8.3 Offset. As security for PKW and APU's' liability under the
------
foregoing indemnity, Talbot may, to the extent not reimbursed by PKW and APU,
reduce the balance of any obligation of Talbot to PKW and APU, by the amount of
any payments Talbot is required to make with regard to any item to which such
indemnity relates. Talbot's right to such offset will be subject to the PKW and
APU right to not less than ten days' prior written notice of Talbot's intention
to make such offset. The PKW and APU will have such ten-day period in which to
cure any claimed default giving rise to the offset.
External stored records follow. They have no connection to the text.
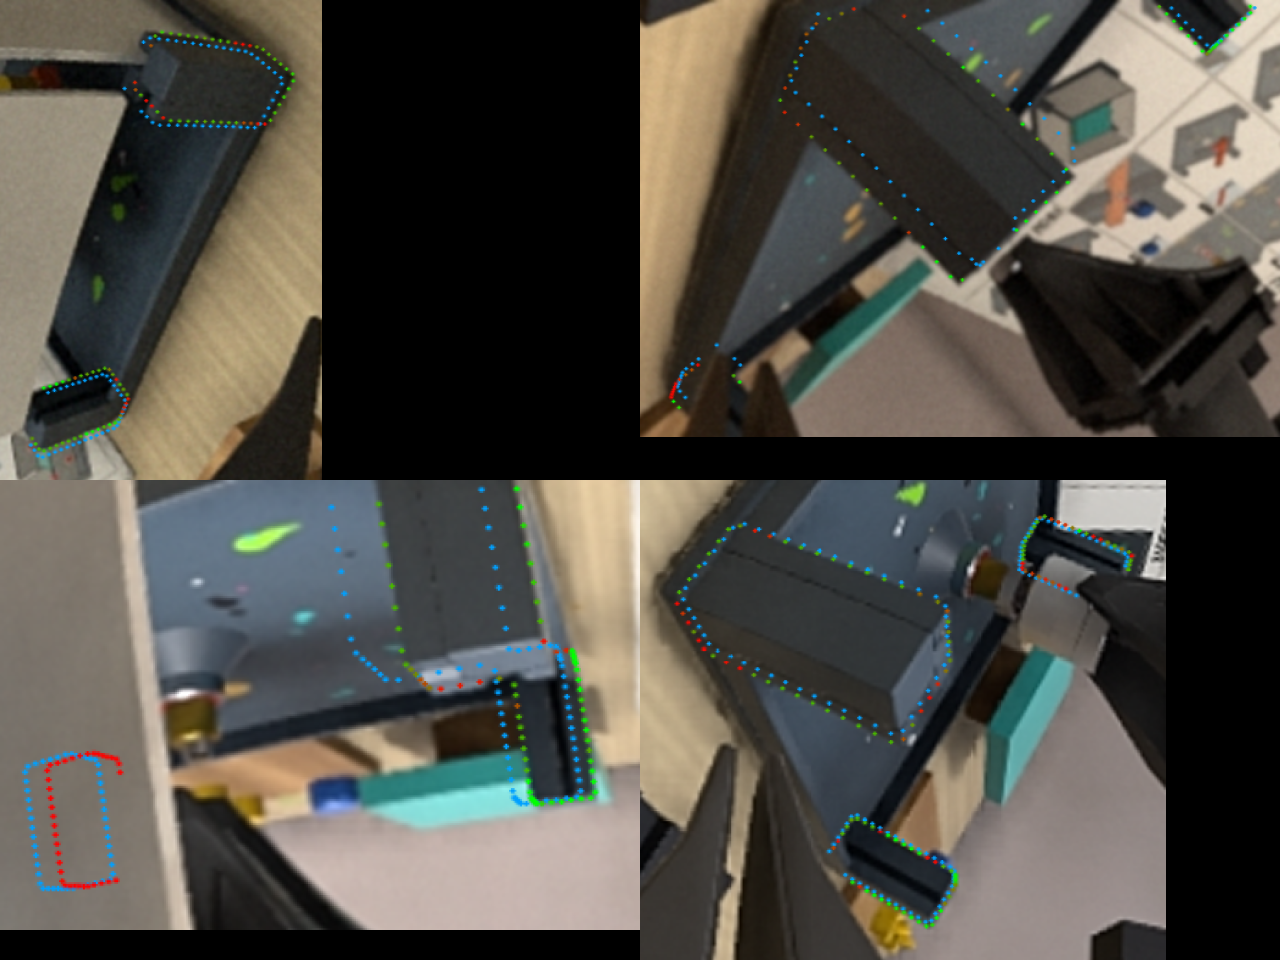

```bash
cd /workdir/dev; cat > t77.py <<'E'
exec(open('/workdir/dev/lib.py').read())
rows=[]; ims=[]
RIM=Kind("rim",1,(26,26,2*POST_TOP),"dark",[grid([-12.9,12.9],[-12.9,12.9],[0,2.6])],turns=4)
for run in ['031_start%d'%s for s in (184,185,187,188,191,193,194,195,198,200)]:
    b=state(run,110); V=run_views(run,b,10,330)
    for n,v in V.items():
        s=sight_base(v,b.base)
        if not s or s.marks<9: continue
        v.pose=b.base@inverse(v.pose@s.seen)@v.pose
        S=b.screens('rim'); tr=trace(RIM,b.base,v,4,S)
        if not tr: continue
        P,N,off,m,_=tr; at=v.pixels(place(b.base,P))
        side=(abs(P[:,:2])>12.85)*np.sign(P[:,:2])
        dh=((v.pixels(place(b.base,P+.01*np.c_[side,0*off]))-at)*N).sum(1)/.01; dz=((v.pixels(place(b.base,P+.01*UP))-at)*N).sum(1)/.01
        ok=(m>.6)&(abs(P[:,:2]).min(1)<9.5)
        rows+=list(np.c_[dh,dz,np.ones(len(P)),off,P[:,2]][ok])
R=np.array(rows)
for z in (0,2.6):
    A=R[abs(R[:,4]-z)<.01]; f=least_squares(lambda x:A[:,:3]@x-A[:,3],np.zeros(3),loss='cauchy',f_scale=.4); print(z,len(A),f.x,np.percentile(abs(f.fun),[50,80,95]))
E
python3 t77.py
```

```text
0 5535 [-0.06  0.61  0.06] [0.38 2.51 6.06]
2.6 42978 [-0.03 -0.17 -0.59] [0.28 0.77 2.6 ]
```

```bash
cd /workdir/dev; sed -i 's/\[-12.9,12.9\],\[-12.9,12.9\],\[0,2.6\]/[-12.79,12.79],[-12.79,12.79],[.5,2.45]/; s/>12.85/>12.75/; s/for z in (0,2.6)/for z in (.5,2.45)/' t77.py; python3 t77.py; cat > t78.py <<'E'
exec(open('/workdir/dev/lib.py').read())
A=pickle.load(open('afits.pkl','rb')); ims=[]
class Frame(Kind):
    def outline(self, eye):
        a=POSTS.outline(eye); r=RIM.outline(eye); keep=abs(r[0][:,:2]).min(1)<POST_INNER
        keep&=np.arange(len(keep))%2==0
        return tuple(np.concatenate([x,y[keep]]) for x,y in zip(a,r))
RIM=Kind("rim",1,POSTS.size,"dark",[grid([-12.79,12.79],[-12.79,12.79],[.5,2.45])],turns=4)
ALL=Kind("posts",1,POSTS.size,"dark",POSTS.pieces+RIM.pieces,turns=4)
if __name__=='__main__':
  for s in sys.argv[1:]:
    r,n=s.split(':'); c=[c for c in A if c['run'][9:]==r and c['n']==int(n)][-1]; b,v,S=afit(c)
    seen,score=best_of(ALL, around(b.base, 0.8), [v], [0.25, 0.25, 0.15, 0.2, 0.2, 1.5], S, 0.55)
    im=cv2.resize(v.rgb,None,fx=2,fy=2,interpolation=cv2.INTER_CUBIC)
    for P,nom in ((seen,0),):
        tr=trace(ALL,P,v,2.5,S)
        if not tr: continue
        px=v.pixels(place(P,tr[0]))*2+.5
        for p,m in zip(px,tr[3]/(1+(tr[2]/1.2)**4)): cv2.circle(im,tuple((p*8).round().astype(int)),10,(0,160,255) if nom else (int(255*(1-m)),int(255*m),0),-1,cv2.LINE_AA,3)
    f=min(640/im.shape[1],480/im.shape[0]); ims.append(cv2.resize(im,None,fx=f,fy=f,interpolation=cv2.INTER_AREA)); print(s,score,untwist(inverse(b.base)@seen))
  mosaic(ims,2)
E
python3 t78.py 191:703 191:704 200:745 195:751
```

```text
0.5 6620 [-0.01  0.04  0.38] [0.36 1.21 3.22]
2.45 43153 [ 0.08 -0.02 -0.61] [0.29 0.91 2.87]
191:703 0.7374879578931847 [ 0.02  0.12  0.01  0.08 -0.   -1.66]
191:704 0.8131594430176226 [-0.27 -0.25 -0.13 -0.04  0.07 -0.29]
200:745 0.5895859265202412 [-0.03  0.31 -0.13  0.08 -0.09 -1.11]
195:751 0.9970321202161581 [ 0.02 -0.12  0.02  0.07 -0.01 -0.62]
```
Talbot agrees that in the
event a court of competent jurisdiction determines, or the parties otherwise
agree, that any such offset was made improperly or in bad faith by Talbot, that
portion of such offset which has become due and payable to PKW and APU under the
terms of this Agreement or otherwise shall bear interest at a default rate of
nine percent (9%) per year from the date of the offset (or such date thereafter
as the payment became due and payable to PKW and APU, if later) to the date
paid.
8.4 Indemnification by Talbot. Talbot indemnifies and holds
-------------------------
harmless, and shall defend PKW and APU against:
(a) All liabilities of Talbot of any kind arising out of any action,
error or omission of Talbot, or any occurrence, on or after the Effective Date.
(b) Any claim, loss, damage or deficiency resulting from any
misrepresentation, omission or breach of warranty on the part of Talbot under
this Agreement.
(c) All liabilities assumed by Talbot pursuant to subsection 1.3.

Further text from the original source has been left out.